The Board of Directors of AppAsia Berhad (“the Company”) has adopted this Directors’ Fit and Proper Policy (“the Policy”) which is intended for the Company and its subsidiaries (collectively referred to as “the Group”).
The Policy serves to guide the Nomination Committee (“NC”) of the Company and its Directors to review and assessment of candidates that are to be appointed onto the Board as well as Directors who are seeking for election or re-election.
This Policy is firmly aligned with the achievement of the Company’s business objectives, values and principles.
2.1 For the purpose of establishing whether a person is fit and proper to be elected or re-elected to the Board of the Group, the candidate has to be assessed based on the following criteria:
1. Character and Integrity
b) Personal Integrity
c) Financial Integrity
2. Experience and competence
a) Qualifications, training and skills, relevant experience and expertise
b) Relevant past performance or track record
Possesses relevant experience and expertise with due consideration given to past length of service, nature and size of business, responsibilities held, number of subordinates as well as reporting lines and delegated authorities.
3. Time and commitment
a) Ability to discharge role having regard to other commitments
Able to devote time as a board member, having factored other outside obligations including concurrent board positions held by the Director across listed issuers and non-listed entities (including not-for-profit organisations).
b) Participation and contribution in the board or track record
a. The NC will assess each candidate for election or re-election based on the criteria set under item 2.1 before recommending to the Board for approval.
b. For the election of a new Director, the candidate is required to provide a consent in writing to be a director and make a declaration that he is not disqualified from being appointed or holding office as a director of a company under the Companies Act 2016.

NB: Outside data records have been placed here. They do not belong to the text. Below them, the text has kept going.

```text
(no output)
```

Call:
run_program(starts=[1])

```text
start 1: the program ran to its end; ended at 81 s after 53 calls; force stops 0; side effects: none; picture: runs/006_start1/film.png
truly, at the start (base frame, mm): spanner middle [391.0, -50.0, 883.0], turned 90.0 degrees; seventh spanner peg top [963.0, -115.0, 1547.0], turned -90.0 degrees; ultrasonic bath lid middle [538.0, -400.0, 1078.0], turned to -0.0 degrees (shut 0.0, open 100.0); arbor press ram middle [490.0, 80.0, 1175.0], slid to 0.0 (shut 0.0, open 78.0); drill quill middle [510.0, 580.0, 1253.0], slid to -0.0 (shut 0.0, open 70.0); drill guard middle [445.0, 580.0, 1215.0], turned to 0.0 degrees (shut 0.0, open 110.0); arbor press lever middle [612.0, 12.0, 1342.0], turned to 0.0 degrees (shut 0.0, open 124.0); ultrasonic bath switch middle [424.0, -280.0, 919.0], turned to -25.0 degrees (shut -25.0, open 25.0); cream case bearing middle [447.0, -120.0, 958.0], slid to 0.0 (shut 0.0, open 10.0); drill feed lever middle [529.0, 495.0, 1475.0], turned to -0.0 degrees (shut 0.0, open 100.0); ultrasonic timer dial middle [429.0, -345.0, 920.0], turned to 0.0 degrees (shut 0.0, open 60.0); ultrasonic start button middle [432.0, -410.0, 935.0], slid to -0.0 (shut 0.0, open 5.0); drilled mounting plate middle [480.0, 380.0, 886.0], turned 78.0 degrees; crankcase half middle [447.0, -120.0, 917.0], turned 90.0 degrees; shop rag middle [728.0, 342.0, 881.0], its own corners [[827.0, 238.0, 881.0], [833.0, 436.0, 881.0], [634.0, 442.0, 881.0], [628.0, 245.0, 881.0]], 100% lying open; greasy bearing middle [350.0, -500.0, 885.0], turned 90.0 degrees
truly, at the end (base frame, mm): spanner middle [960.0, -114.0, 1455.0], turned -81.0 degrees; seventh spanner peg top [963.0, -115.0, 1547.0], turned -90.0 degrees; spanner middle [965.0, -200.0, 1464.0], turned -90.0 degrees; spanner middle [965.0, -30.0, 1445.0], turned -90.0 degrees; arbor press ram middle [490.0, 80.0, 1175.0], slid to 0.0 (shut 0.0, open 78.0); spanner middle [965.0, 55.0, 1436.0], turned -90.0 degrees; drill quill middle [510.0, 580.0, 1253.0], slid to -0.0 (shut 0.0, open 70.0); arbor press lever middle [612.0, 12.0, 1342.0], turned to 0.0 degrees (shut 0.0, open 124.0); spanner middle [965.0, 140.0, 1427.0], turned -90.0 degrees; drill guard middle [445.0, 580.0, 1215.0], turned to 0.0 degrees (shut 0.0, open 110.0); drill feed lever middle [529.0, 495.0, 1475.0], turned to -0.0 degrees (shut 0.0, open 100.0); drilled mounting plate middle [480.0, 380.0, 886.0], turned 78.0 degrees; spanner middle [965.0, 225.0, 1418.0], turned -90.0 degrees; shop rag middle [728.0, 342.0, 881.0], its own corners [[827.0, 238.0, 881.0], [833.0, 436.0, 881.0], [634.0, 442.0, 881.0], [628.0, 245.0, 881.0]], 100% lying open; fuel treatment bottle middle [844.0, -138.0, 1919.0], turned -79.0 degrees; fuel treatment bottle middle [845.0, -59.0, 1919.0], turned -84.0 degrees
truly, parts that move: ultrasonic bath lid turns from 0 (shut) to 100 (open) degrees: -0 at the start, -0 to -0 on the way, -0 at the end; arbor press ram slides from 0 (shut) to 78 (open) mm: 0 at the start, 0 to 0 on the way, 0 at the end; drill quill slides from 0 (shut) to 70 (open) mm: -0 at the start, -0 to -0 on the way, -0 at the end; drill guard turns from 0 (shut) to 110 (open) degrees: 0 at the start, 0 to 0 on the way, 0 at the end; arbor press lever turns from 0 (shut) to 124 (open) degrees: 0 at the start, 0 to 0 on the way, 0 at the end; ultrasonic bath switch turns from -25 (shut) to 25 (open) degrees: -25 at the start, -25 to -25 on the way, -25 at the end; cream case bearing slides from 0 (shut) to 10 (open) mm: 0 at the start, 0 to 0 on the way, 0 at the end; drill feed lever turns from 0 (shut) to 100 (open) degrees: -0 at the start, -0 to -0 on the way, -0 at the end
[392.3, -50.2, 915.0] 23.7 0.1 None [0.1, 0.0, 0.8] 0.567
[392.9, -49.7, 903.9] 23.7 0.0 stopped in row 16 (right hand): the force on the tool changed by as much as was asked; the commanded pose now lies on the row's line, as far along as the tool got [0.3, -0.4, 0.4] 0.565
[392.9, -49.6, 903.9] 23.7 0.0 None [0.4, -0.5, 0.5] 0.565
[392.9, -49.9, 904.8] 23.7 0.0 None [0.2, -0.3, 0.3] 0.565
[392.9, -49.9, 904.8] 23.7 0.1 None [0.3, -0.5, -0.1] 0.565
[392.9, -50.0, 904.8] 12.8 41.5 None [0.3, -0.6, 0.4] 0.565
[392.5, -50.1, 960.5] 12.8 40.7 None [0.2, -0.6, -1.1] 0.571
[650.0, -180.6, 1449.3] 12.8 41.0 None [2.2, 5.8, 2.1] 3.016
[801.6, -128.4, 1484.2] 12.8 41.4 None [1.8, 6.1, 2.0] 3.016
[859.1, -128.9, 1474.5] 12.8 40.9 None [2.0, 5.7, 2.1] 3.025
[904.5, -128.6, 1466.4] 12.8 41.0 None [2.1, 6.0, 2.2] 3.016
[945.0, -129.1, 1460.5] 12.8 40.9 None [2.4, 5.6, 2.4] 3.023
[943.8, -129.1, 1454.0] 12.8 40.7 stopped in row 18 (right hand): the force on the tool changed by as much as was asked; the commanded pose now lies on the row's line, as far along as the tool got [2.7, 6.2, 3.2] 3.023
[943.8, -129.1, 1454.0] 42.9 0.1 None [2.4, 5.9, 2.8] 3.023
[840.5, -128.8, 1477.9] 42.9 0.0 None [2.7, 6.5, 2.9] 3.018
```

a. Where the candidate is an employee of the Group, the Board of the subsidiary of the Company will assess each candidate for appointment or re-election based on the criteria set under item 2.1.
b. Where a candidate who is not an employee of the Group is being proposed for appointment or re-election to the Board of the subsidiary of the Company, then the Executive Director(s) will assess such candidate based on the criteria set under item 2.1.
c. For the appointment of a new Director, the candidate is required to provide a consent in writing to be a director and make a declaration that he is not disqualified from being appointed or holding office as a director of a company under the Companies Act 2016.
This Policy should be reviewed annually by the NC.
Any revision or amendment to this Policy, as proposed by the Committee or any third party, shall first be presented to the Board for its approval. Upon the Board’s approval, the said revision or amendment shall form part of this Policy and this Policy shall be considered duly revised or amended.
The Policy should be disclosed on the Company’s website.